Покосившийся сарай стоял в десяти шагах от хаты. Дверь была открыта. Яшка вошел и с удовольствием потянул носом густой, щекочущий запах свежего сена, нащупал во тьме мягкую лежанку из сухой травы, накрытую холстиной, и сел. Женщина села рядом.
- Не замерзнешь? - спросила она, подтолкнув Якова плечом. - Ночи-то холодные.
Яшка почувствовал на шее теплое дыхание.
- Один, может, и замерзну, - ответил он и обнял ее.
Женщина чуть заметным движением прижалась к нему. Тогда Яков осторожно, словно боясь потревожить тишину, положил ее на пахучую постель…
- Яшенька, - Нюра приподнялась на локте, в голосе ее звучала надежда, - Яшенька, оставайся со мной, ну куда ты пойдешь? Здесь хозяином будешь. Война стороной прошла. Заживем… а?
Яшка молчал.
Положив голову на его руку, Нюра торопливо, точно оправдываясь, рассказала свою недолгую и горькую жизнь. До войны жила в девках, а в четырнадцатом, на красную горку, вышла замуж. Через три месяца мужа взяли в солдаты, а потом пришла похоронная. Вскоре умерла мать, и осталась она одна с дедом.
Швах все молчал. Он знал, что немало в деревнях так называемых "зятьков", отставших, отбившихся от своих частей солдат, которых крестьяне охотно принимали в семьи: рабочие руки нужны в каждом хозяйстве, а девок и солдаток молодых - хоть отбавляй. Яков на мгновение представил себя в роли "зятька", и ему стало гадко и стыдно.
- Тю, Нюрка, за это даже и не мечтай, - строго проговорил он. - И слушать не хочу. Хорошая ты баба, а дура.
Женщина обиженно замолчала и отодвинулась.
Первые лучи утреннего солнца застали его в пути. Он шел, как и вчера, по обочине дороги, поглядывая на свою неприглядную одежонку. Драная Гришкина шинелишка и фуражка остались у Нюры, взамен их взял Яков не менее драный зипун и крестьянский треух.

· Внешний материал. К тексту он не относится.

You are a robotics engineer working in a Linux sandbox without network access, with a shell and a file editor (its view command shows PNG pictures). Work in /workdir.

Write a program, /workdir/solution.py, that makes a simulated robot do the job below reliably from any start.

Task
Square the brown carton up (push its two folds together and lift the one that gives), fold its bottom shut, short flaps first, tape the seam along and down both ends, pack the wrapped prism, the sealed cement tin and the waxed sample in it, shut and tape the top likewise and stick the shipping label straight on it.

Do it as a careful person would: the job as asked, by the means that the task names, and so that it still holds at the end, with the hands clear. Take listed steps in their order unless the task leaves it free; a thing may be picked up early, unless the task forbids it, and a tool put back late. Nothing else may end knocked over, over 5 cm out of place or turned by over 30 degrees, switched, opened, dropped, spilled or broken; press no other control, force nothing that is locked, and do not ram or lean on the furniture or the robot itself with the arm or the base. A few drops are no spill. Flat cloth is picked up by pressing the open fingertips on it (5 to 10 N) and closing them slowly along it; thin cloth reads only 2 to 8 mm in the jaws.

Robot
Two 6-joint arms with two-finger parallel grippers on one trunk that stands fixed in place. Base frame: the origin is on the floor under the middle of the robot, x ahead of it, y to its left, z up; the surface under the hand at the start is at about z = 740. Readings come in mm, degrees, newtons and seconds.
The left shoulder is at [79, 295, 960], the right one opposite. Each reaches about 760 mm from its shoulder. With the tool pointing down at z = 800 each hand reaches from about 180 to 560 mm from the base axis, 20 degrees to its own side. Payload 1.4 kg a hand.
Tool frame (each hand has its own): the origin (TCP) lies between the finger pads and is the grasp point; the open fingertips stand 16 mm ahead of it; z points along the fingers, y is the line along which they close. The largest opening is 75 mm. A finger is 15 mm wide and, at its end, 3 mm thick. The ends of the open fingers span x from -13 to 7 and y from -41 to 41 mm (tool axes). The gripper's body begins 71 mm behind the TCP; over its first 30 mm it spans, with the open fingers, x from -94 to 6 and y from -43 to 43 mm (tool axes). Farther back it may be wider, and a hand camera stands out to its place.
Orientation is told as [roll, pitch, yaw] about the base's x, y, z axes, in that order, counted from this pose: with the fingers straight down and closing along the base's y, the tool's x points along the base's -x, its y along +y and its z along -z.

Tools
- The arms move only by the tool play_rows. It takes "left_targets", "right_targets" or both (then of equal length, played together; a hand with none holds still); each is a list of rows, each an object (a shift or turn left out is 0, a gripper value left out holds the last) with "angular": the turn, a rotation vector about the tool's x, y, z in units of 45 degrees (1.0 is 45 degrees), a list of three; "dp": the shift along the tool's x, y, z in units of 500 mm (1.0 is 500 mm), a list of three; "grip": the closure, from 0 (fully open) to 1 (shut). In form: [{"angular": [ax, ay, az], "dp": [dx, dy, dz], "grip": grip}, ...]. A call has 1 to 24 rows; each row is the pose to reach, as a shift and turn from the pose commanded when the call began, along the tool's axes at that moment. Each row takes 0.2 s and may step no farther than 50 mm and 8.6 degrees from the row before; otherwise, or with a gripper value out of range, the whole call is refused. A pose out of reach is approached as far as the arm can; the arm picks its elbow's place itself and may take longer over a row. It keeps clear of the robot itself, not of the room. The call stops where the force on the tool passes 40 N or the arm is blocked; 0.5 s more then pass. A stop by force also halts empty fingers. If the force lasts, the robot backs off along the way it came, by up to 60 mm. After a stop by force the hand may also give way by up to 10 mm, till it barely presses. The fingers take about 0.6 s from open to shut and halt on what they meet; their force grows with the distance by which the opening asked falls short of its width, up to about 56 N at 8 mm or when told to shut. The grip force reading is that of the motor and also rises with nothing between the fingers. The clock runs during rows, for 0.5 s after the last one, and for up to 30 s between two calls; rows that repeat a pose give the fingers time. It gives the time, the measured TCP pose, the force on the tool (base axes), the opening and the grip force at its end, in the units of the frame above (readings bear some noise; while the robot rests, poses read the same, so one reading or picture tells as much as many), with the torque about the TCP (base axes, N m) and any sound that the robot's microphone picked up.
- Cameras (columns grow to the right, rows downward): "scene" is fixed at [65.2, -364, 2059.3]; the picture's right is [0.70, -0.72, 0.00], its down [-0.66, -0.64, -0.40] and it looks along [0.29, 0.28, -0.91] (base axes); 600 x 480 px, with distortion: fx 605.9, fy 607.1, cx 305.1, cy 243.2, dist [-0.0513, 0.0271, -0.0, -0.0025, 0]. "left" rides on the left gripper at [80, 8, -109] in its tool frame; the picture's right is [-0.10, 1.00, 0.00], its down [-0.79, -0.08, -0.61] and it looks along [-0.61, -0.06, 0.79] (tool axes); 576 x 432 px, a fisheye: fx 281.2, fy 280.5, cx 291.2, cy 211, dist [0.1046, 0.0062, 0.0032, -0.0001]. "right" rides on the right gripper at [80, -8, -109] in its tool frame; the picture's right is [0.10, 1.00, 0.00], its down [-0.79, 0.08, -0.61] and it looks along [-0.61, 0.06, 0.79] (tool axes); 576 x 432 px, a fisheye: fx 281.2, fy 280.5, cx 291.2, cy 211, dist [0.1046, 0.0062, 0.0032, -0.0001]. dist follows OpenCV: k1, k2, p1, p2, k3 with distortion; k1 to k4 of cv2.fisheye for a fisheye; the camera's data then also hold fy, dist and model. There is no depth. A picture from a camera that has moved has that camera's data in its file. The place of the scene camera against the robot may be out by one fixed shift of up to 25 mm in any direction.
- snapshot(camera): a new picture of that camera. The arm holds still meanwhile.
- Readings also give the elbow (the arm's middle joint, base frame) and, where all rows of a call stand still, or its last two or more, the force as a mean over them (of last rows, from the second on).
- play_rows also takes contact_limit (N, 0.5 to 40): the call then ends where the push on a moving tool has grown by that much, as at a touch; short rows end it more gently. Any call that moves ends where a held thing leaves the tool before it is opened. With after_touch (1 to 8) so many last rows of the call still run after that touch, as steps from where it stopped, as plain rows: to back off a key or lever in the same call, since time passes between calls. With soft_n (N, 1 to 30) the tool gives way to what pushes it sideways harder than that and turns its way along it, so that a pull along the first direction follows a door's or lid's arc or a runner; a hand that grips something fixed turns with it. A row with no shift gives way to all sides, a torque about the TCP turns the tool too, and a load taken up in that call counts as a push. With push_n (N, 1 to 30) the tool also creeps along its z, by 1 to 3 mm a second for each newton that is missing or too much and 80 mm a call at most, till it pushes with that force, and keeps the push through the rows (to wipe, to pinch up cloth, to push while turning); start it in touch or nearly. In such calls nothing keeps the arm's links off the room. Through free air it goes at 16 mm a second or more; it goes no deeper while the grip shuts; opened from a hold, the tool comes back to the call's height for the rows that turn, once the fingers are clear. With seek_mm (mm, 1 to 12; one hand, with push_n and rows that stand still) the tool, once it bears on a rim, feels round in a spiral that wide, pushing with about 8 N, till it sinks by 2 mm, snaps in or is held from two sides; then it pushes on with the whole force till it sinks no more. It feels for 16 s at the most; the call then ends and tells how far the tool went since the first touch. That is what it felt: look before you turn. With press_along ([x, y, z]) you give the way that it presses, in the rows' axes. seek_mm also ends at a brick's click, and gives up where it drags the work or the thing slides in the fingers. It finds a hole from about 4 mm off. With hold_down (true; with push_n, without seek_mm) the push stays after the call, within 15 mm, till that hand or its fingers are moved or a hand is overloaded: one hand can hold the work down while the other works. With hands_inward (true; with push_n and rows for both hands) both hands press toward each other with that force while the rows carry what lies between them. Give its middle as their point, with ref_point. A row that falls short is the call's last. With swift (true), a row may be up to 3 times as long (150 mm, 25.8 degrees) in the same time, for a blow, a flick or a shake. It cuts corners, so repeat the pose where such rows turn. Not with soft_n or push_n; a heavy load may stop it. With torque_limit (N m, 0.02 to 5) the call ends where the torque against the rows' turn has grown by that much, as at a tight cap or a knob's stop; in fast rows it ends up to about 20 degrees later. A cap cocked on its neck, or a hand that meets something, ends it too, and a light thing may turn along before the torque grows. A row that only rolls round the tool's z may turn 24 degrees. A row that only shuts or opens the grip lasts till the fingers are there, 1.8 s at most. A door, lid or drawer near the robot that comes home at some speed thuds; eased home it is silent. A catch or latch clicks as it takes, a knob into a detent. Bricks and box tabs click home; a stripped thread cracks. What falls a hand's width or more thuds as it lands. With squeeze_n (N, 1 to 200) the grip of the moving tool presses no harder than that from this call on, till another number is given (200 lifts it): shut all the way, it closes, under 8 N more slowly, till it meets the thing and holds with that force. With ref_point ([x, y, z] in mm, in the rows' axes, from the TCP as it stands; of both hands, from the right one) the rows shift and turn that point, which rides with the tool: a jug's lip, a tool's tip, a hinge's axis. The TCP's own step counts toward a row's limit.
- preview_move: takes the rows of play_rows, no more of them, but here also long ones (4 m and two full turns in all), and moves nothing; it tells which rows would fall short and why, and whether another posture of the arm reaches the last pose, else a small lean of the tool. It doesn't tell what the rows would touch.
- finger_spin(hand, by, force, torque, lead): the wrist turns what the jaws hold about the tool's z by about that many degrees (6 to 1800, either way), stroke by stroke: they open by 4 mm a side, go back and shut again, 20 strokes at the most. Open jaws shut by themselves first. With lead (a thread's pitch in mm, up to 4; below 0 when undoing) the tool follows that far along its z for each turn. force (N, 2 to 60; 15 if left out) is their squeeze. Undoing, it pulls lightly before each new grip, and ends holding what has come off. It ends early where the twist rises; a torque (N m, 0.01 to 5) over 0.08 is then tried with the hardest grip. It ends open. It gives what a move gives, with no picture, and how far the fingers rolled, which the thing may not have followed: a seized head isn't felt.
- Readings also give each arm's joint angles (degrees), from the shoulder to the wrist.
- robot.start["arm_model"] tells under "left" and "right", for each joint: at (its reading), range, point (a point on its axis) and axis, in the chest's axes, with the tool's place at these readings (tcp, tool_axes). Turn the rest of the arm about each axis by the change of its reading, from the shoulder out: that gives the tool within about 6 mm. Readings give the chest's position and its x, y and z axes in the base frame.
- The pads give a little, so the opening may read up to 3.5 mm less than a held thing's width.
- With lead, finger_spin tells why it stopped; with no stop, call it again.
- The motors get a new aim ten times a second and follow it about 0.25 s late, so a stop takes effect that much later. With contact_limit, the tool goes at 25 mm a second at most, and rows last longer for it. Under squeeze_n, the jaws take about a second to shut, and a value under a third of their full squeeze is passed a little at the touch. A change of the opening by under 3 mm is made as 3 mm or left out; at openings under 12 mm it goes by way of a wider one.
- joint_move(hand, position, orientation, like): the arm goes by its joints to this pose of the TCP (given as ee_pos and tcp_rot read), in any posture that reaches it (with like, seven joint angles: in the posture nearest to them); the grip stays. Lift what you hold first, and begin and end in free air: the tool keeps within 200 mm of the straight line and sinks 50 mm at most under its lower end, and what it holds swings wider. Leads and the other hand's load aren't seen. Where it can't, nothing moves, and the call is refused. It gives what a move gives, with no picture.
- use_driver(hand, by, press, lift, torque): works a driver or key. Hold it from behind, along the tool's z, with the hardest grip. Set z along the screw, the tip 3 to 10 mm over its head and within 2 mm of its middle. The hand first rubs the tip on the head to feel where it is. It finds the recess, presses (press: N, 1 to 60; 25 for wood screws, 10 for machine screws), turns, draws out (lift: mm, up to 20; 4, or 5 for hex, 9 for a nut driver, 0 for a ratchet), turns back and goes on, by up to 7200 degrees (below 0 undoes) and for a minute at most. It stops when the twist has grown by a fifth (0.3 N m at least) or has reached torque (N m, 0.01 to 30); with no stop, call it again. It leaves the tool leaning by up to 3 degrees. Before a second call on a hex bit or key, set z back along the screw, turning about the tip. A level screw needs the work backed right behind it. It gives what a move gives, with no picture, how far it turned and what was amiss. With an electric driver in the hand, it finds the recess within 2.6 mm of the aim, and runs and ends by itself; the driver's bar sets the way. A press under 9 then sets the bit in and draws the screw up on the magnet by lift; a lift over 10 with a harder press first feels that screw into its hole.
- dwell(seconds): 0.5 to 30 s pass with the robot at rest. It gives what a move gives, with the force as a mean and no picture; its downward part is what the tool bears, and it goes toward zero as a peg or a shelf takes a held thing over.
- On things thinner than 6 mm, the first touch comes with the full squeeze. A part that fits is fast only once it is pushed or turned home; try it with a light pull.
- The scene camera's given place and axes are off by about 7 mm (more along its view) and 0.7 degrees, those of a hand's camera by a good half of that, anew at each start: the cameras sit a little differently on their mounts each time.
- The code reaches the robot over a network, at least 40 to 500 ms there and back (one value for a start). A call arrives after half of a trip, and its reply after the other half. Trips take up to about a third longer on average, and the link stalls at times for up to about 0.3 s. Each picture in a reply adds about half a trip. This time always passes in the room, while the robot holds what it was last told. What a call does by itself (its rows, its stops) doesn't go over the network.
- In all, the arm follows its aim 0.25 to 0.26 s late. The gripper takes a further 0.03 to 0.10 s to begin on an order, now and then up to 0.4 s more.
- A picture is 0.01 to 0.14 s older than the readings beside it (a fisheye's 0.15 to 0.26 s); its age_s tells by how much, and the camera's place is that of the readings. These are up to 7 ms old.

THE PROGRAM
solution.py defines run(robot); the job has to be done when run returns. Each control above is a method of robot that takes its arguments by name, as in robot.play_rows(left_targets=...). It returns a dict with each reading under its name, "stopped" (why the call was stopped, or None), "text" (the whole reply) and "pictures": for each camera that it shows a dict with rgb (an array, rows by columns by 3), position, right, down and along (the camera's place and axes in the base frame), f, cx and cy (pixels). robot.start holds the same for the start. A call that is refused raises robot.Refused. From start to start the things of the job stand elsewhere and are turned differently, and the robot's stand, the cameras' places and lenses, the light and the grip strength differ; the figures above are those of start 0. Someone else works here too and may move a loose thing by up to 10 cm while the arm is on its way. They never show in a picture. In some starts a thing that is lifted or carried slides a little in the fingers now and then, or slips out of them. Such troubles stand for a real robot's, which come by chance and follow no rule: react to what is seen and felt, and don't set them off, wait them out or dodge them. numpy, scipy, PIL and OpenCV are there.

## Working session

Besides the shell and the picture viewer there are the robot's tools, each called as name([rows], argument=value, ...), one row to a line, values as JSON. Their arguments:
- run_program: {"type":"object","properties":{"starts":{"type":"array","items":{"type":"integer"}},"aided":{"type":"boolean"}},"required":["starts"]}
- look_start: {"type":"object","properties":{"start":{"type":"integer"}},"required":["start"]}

Женщина, наверное, так и не поняла, зачем понадобился ему такой обмен, да это и не важно. Когда Яков уходил, Нюрке долго стояла у околицы и глядела ему вслед. "Эх, какой парень уходит…"
Сзади застучали колеса. Швах обернулся. Его нагоняла лошадь, запряженная в телегу. На возу, свесив ноги, сидел пожилой мужик, придерживая рукой здоровенную макитру со сметаной. Рядом, в уютном гнезде из соломы, стояла вторая.
Яшка сразу оценил представившуюся возможность.
- Подвези, папаша, - попросил он проезжего, - Ноги отмотал.
Мужик, не отвечая, стегнул лошадь вожжой.
- Подвези, жалко тебе, что ли? - продолжал Швах, шагая рядом с телегой.
Крестьянин оглянулся. Дорога пуста, человек настойчив. Разбери его - кто такой! Лучше пустить, авось сметану не съест…
- Садись, - неохотно кивнул он. - Куда идешь-то?
- Это уж мое дело, папаша, - ответил Яшка, устраиваясь возле второй макитры. - А сам-то куда едешь?
- На рынок.
- Далеко рынок-то?
- А ты, видать, нездешний, - покосился мужик. - Много вас тут ходит.
- Надо, так и ходим, - бойко подхватил Швах. - Где же все-таки рынок твой?
- Где надо, там и есть, - насупился крестьянин. - На что он тебе, треух продавать собрался?
- С чего бы это ты, папаша, такой суровый? - обиделся Яшка. - Не говоришь, а прямо-таки гавкаешь.
- Я тебе погавкаю, - потряс кнутовищем "папаша". - Едешь - так молчи, а то ссажу…
Яков замолчал. Черт его дернул связаться с этим мужиком. Ехать, конечно, лучше, чем идти, но Швах все-таки чувствовал себя неспокойно.